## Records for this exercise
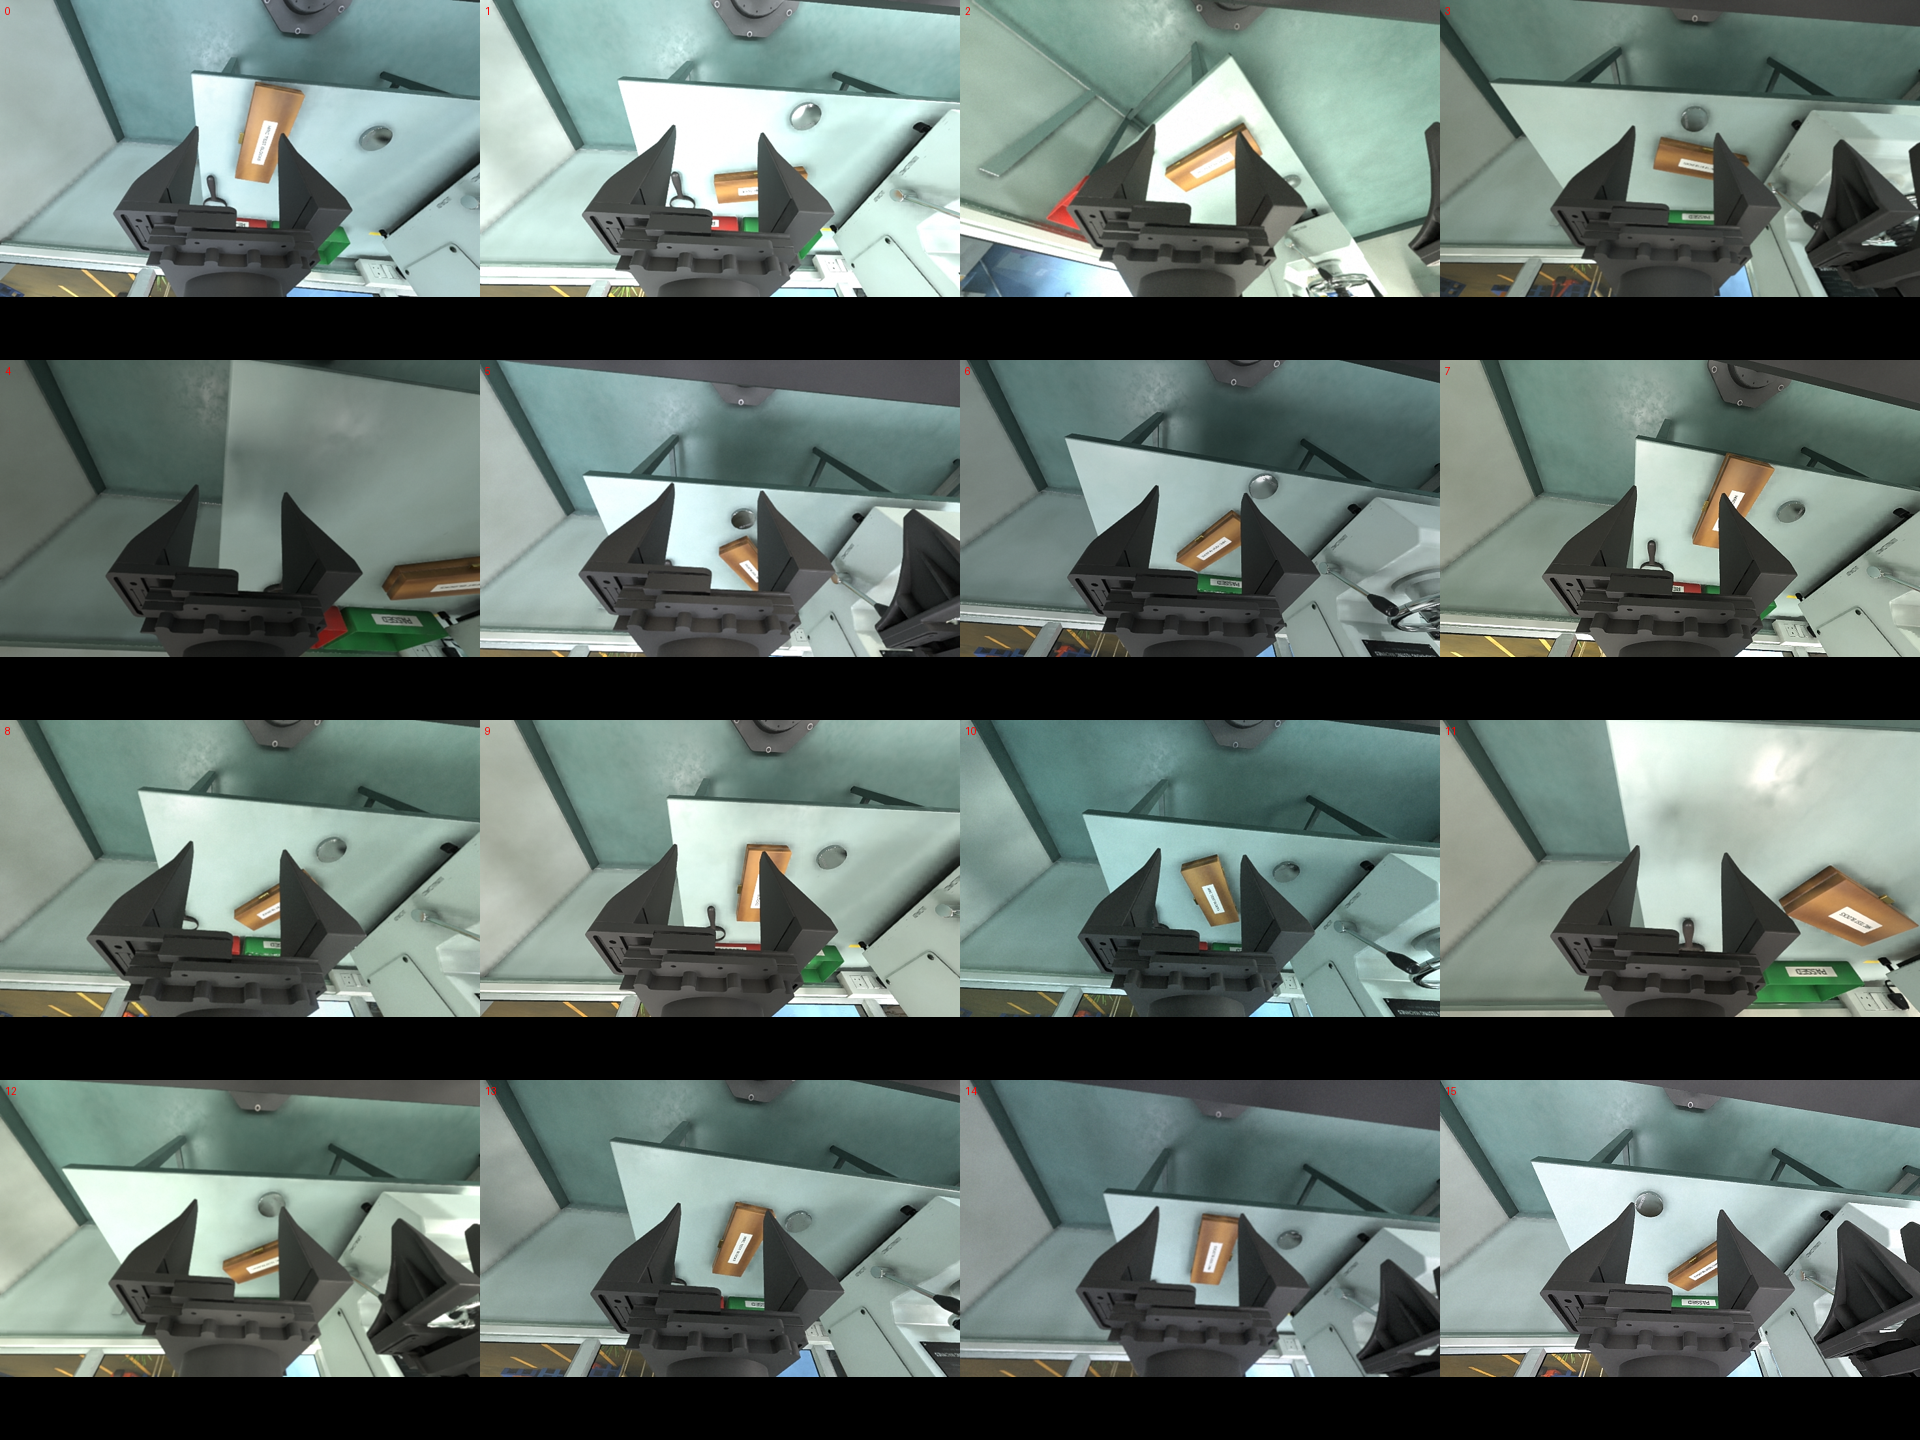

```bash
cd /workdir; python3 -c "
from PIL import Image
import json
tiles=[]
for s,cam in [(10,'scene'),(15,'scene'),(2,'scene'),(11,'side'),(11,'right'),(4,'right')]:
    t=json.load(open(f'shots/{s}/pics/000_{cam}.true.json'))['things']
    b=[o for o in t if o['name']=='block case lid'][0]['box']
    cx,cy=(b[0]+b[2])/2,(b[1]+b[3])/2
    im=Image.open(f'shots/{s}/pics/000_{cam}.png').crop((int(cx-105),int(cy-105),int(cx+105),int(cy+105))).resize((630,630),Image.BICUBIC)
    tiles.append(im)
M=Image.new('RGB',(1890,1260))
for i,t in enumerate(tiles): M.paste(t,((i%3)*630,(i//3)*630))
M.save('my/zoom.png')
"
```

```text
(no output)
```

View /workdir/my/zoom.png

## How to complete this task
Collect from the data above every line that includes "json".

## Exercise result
import json
    t=json.load(open(f'shots/{s}/pics/000_{cam}.true.json'))['things']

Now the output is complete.